Last week I had learned that California was banning several books from its school curriculum, including “The Adventures of Huckleberry Finn.” I guess it’s a book that some folks think will do our youngsters more harm than good.
I’ve read this book many times, mostly as a teenager. It’s been decades since the last time. For old time’s sake, I pulled a copy from the bookcase and started reading.
For me, this book was my first experience in understanding slavery outside of school history books. My father was extremely racist and raised his son to be like him, so I was surprised to learn about the relationship between Huckleberry Finn and a runaway slaved named Big Jim. My father’s hatred for black people wasn’t justified.
What wasn’t my first experience in reading this book was Huck’s alcoholic father. I grew up in a home with a father who was much like his. Drunken, violent behavior was the norm. Once a proud man who worked for a living, he found himself being destroyed by his addiction. Like Huck’s father, Pap, he blamed everything and everyone for his circumstances and was unafraid to take his anger out on anyone who crossed his path.
The story of Huck Finn is about him escaping from his father and meeting Big Jim who was escaping from slavery.

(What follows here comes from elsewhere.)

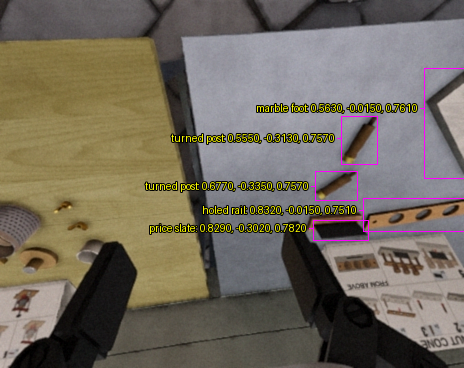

They developed a unique relationship and had many grand adventures as they rode a raft down the Mississippi. It was about freedom.
“…away we went, a sliding down the river, and it did seem so good to be free again and all by ourselves on the big river and nobody to bother us.”
This was a story I could relate to! Like Huck, I grew up on a river and longed to see where it came from and where it was going. But mostly, I wanted to be free from my father’s drunken violence.
Huck learned that his father had actually died, so he was free. In a sense, mine did, too, although I simply left and never returned. Yet, Huck was, like me, troubled by the memories. Reading this book brought these up.
I suppose I used to read it years ago as a sort of therapy as I tried to make sense out of someone else’s sin. In a sense, it worked; but I realize now after picking it up again that it really didn’t. You see, it brought back memories that really don’t need to be revisited.
What I longed for was freedom, but it wasn’t Huck Finn that set me free. It wasn’t a river. It wasn’t in chasing all the things in life that I thought would bring me freedom. No, those things only kept me in chains. There is only one solution to slavery for all of mankind: Jesus.
John 8:36 36 So if the Son sets you free, you will be free indeed.
We don’t know what happened to Huck Finn as he grew into manhood. In the book, he didn’t drink whiskey like his father. Regrettably, I did. Thankfully, I wasn’t the violent man like my father, but booze eventually almost took my life. By God’s grace, he had mercy on me and forgave my sin. Jesus paid that price and set me free.
Like Huck, I wrote off “religion.” But, behind all the twisted, perversion of the Catholic faith that I grew up in, it couldn’t completely hide the truth of the gospel. Catholicism isn’t truth. However, like Catholics, I worshiped a god of my own design. All that changed when Jesus touched me.
Folks, I am here to attest that there is no river that will set you free. There are no friends to run away with that will help find freedom. Money, power, fame won’t get it. Neither will isolation. Nor will religion. Freedom is in the Son.
For my sins, I find freedom:
Isaiah 55:6-7 6 “Seek the Lord while he may be found;
call upon him while he is near;
7 let the wicked forsake his way,
and the unrighteous man his thoughts;
let him return to the Lord, that he may have compassion on him,
and to our God, for he will abundantly pardon.
For the sins of our fathers or others who have harmed us:
Isaiah 53:5 5 But he was pierced for our transgressions;
he was crushed for our iniquities;
upon him was the chastisement that brought us peace,
and with his wounds we are healed.
I’m not going to finish Huck Finn this time around. I don’t need to. I have another book to read, one that breathes life into my soul. Huckleberry Finn dredges up memories yet doesn’t offer healing; it can’t. God won’t give his glory to another. Please don’t misunderstand, I think California, in their wisdom, is foolish by banning this book. However, for me, I no longer need it for what I once used it for.
I have something better.
Maybe California needs to read my post.
Father, once again, I get back to thanking you for your mercy on me. I did nothing other than pile up sin. Yet, for reasons known only to you, you forgave me and healed me. Thank you. Amen.